Psychische Faktoren sind zwar nicht die alleinige Ursache; sie können jedoch die Beschwerden auslösen und ihre Wahrnehmung verstärken.

Reizmagen- und Reizdarm gehören mit 30 Prozent zu den häufigsten Beschwerden von Patienten einer allgemeinärztlichen Praxis. Frauen sind zwei- bis dreimal häufiger betroffen. Mit zunehmendem Alter steigt das Risiko für entsprechende Beschwerden.
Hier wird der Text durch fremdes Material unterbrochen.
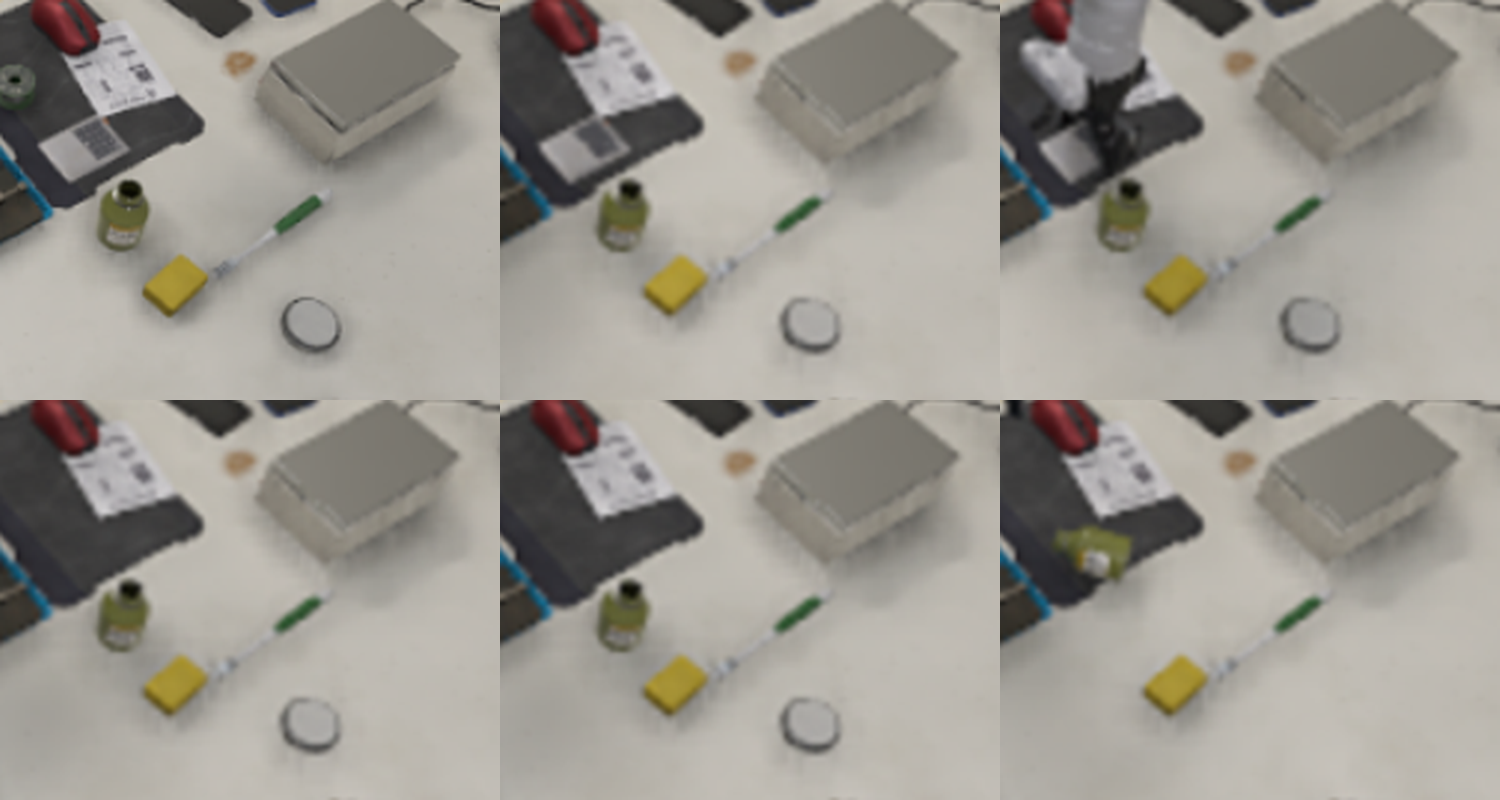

Unterschiedliche Symptome machen Betroffenen das Leben schwer

Die Symptome sind von Patient zu Patient unterschiedlich und können auch gemeinsam auftreten. So kommt es beim Reizmagen (Fachbegriff "funktionelle1 Dyspepsie") häufig zu Druckgefühl oder Schmerzen im Oberbauch nach der Nahrungszufuhr. Typisch sind auch ein vorzeitiges Sättigungs- und Völlegefühl sowie Übelkeit und Brechreiz. Beim Reizdarm (auch "Colon irritabile" oder "Irritable bowel syndrome" genannt) kommen zusätzlich zu den Bauchschmerzen veränderte Stuhlgewohnheiten (Durchfälle, Verstopfung, auch im Wechsel), ein starker Stuhldrang, das Gefühl unvollständiger Stuhlentleerung, Schleimbeimengungen im Stuhl oder Blähungen und ein aufgetriebener Bauch hinzu. Nach internationaler Übereinkunft spricht man von Reizmagen bzw. Reizdarm erst, wenn die Beschwerden über einen Zeitraum von mindestens drei Monaten im vergangenen Jahr vorgelegen haben, und wenn durch medizinische Untersuchungen eine körperliche Erkrankung (z. B. Magengeschwür, Darmentzündung) als Ursache der Beschwerden ausgeschlossen werden kann.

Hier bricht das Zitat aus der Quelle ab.